That's not very teasing at all to someone with a background in complex systems. He is giving a far too embellished view of emergence. Emergent phenomena should become a high school class rather sooner than later so people can clear up so many confusions about neuroscience's and physics' views of conscience. The book is good introduction but the pessimism detracts from the meat of the theory.
>it disappears constantly, is automatic, is ephemeral, it has no clear horizons or dimensions.[...]
As emergent phenomenon, conscience/self relies on the organization of its individual agents, yet the collective effective may or may not be ephemeral. It is ephemeral in restrict wording but it's actually quasi-persistent when you consider the succession of states is smooth, i.e, the difference between any two states that are immediately followed by one another, is rather small. The approximation is important because it's the difference between a short memory loss patient that can't link one state to the other and everyone else that have, as he put it, illusion of self (calling it an illusion does nothing to put it into a different status than it already is though, he's merely being materialist about it).
>Decisions happen many milliseconds before you feel you’ve made them, you also have literally no control over your motor functions or appetites. there’s just nothing going on there that resembles an agent.[...]
In light of the emergence paradigm, this is both obvious and mundane. The underground networks in an ant nest are an emergent phenomena built by the pheromone/smell relation of the queen and the other ants, but we do not claim the nest is doing roads by itself. What we do claim, is that the ant nest is a thing in its own, that has its own name, and its own properties that no worker ant neither the queen has. Likewise, a neuron cell does nothing that the human does, yet many cells do, there is nothing disenchanting about this because it makes 'us' abstract entities that result from very, very complex schema of individually simplistic/dumb agents.

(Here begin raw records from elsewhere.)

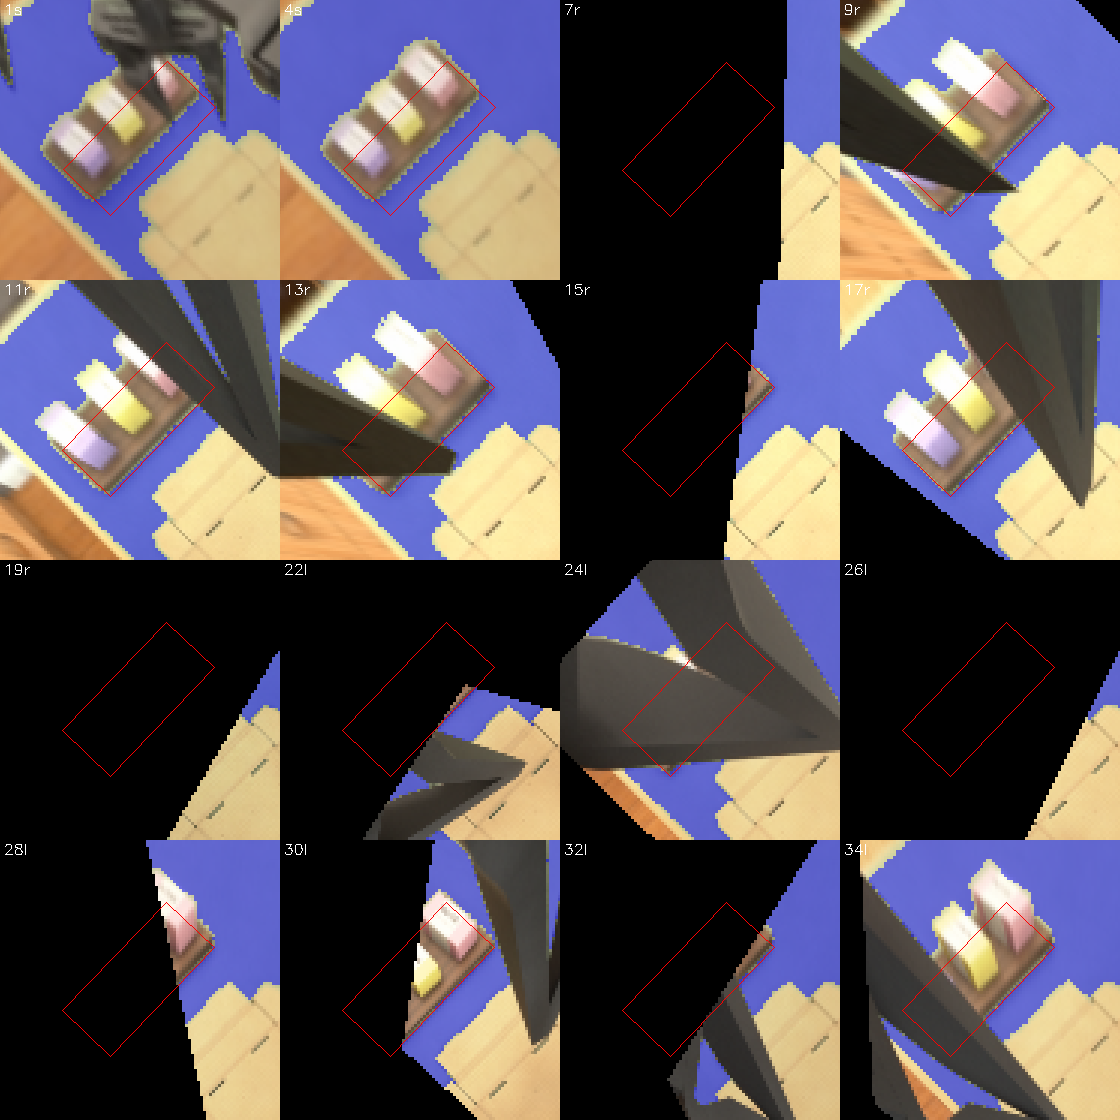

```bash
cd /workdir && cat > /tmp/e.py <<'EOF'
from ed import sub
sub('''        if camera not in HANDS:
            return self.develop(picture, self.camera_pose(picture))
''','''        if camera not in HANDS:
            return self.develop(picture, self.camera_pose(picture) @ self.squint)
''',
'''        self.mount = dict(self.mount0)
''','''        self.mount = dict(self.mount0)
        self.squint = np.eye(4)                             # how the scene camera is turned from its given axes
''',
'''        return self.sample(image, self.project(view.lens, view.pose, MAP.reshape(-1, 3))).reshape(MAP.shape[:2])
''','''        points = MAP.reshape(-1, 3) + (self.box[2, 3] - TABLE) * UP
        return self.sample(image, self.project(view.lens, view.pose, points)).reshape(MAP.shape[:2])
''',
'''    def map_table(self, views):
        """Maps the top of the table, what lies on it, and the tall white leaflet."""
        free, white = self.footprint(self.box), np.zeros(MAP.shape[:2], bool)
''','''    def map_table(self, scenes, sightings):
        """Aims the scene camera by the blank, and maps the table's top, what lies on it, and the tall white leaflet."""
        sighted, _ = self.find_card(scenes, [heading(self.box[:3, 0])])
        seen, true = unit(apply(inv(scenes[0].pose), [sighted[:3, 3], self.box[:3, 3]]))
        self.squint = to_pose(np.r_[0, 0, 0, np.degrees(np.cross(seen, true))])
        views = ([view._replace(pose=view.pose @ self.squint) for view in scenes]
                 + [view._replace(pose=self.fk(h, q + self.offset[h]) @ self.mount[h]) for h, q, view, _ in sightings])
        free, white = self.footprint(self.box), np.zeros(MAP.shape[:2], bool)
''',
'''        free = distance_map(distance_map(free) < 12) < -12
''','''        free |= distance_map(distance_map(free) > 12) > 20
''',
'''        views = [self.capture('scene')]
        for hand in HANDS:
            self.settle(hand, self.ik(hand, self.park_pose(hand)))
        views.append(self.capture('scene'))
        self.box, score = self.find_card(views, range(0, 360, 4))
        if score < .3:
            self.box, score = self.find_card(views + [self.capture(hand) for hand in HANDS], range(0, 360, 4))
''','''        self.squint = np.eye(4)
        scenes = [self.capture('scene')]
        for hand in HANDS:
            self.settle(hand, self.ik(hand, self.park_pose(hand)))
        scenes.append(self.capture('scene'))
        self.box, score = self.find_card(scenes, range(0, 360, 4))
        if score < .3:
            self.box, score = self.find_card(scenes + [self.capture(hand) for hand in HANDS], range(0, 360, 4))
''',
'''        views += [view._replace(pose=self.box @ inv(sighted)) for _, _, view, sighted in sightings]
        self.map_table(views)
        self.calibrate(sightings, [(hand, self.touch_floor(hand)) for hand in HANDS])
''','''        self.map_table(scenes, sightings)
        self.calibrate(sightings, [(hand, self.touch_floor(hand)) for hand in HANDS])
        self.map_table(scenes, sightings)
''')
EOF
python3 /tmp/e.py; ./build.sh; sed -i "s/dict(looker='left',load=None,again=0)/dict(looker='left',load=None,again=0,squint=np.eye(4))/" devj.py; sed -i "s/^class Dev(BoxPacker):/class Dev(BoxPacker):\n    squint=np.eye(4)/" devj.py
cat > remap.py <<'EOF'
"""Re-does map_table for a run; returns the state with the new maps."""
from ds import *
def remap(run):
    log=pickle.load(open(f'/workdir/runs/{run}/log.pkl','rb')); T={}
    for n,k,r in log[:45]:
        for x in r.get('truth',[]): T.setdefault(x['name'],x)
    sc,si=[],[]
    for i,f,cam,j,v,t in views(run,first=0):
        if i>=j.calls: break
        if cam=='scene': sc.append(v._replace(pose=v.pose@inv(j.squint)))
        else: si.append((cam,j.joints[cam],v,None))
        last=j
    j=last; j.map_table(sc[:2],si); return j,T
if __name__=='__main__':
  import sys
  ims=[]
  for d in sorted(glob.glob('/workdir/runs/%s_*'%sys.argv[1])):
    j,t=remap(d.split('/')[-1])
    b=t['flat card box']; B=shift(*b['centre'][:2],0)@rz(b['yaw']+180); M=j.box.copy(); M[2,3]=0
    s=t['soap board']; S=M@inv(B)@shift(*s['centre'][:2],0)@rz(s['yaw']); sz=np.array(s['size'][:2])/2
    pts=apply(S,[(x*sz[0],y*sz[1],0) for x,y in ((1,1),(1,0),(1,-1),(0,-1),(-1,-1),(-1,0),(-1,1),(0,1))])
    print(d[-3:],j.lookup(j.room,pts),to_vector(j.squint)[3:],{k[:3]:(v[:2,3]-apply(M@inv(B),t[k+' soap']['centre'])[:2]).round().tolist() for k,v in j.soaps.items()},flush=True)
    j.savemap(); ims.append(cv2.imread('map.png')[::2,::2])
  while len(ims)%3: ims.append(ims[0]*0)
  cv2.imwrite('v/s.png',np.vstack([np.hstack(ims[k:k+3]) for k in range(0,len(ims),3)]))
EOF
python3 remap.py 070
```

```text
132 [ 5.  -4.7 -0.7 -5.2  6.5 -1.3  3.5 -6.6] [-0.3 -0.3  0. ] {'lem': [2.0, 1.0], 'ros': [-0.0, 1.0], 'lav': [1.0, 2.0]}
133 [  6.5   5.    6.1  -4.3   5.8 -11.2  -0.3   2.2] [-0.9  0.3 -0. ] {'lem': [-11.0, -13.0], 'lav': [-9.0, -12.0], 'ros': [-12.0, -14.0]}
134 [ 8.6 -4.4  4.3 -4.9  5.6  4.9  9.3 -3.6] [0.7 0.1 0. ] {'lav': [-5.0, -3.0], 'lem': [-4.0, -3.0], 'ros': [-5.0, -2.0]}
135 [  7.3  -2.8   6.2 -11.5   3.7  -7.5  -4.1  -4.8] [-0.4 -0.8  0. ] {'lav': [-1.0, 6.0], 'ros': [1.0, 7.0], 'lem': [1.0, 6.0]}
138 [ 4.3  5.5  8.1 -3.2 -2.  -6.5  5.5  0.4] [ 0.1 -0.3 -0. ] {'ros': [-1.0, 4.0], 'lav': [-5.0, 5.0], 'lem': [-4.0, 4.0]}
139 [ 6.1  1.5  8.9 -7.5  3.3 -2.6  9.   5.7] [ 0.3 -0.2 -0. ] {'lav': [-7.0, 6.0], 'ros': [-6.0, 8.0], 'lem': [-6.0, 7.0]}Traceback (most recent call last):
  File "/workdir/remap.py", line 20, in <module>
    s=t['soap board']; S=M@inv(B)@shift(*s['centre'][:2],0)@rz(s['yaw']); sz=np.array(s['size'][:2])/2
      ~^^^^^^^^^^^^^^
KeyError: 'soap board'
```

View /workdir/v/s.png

Essentialism has been since long fought back to non-relevance, so I don't know what he is talking about in that passage. It shouldn't have followed from the fact that brains are nothing special that there is no afterlife, that should have come before really. Like I said to OP, I believe the root of disenchanting is the lack of education about how intricate and just how truly complex we are as phenomena. The simple fact that we cannot be treated as single elements but as the abstract part of a complex network that is "modular, networked together subsystems that resonate and intermingle but no consistent process we could call selfhood" with the added "perceived selfhood", should be the wet dream of most metaphysics. And this lack of consistency is even overestimated by him, as I said, conscience is quasi-persistent during most of the day.